By Leroy Douresseaux
May 10, 2009 - 12:42
|Alex Ross' cover art for the new, New Mutants #1|
When the New Mutants returned as an ongoing comic book series in 2003, as part of Marvel Comics’ “Tsunami” initiative, it failed to live up to its potential. [One could argue that the wildly inconsistent original New Mutants series that ran for 100 issues, from 1983 to 1991, also failed in that regard, to some extent). It seemed as if 2003 series’ writers, Nunzio DeFilippis & Christina Weir, were always battling unseen corporate forces and erratic art teams.

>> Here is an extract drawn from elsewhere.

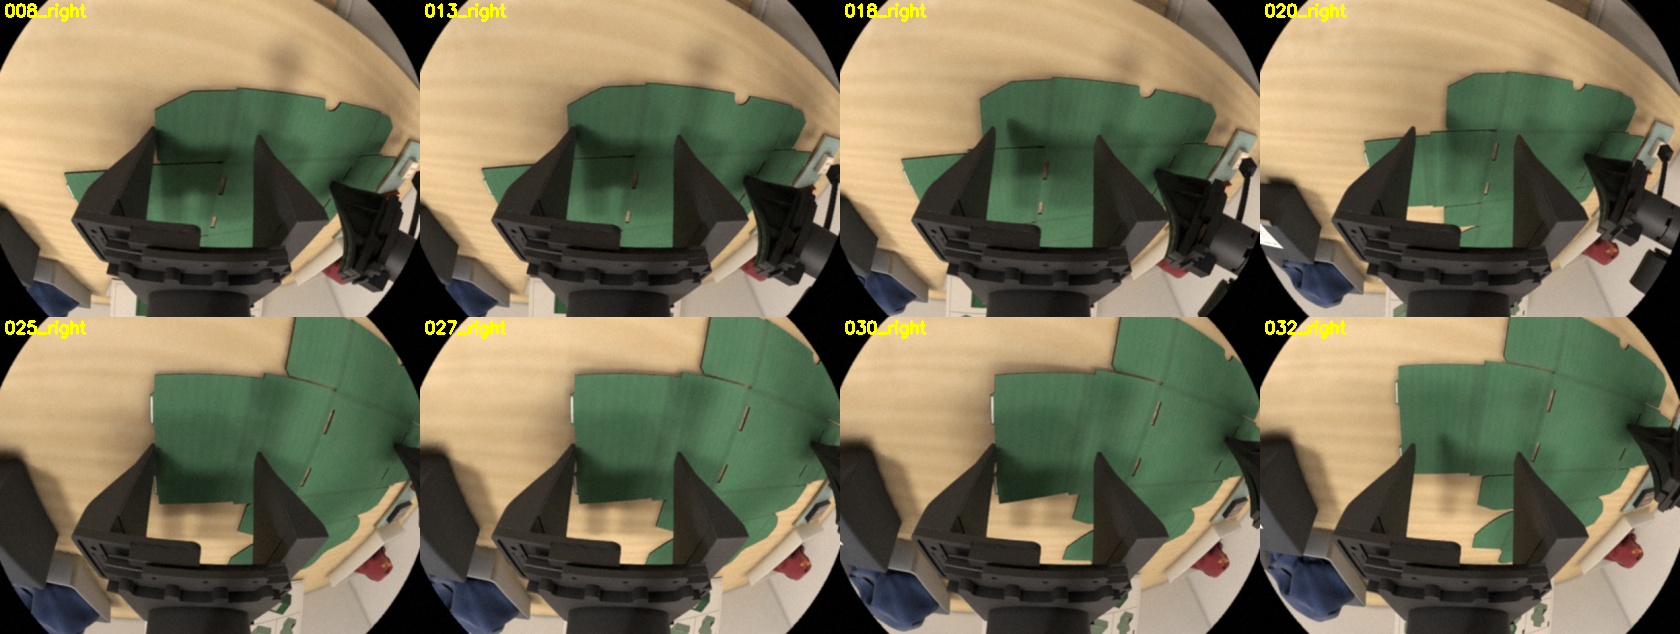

After having such high hopes for the return of one of my favorite series, I was sadly disappointed by the 2003 return.
The new, 2009 version of New Mutants #1 (essentially the beginning of Vol. 3) arrives from the creative team of writer Zeb Wells and smokin’ hot new artist, Diogenes Neves. The team roster consists of original New Mutants, including four of the five characters that starred in the New Mutants first appearance way back in Marvel Graphic Novel #4 (1982). As a New Mutants lover, why shouldn’t I be happy when I opened this first issue and the first page listed the roster as Cannonball, Sunspot, Magma, Magik, Karma, and Dani Moonstar?
Right out of the box, Zeb Wells, apparently knowing that in a tough market for new series he has to grab a hold of his readers, places these veteran, grown-up New Mutants in the fire. Dani and Xi’an (Karma) are in bucolic Westcliffe, Colorado investigating a tip about a new mutant when they get a surprise… Meanwhile, Illyana Rasputin (Magik), via one of her teleportation stepping discs, comes roaring onto the grounds of the X-Men Headquarters in Marin Headlands, CA. Although she claims to have important information about Dani and Xi’an, very few people are happy to see her. Still, the New Mutants are soon jetting away on a rescue mission, but they’re in for the surprise of their new lease on life.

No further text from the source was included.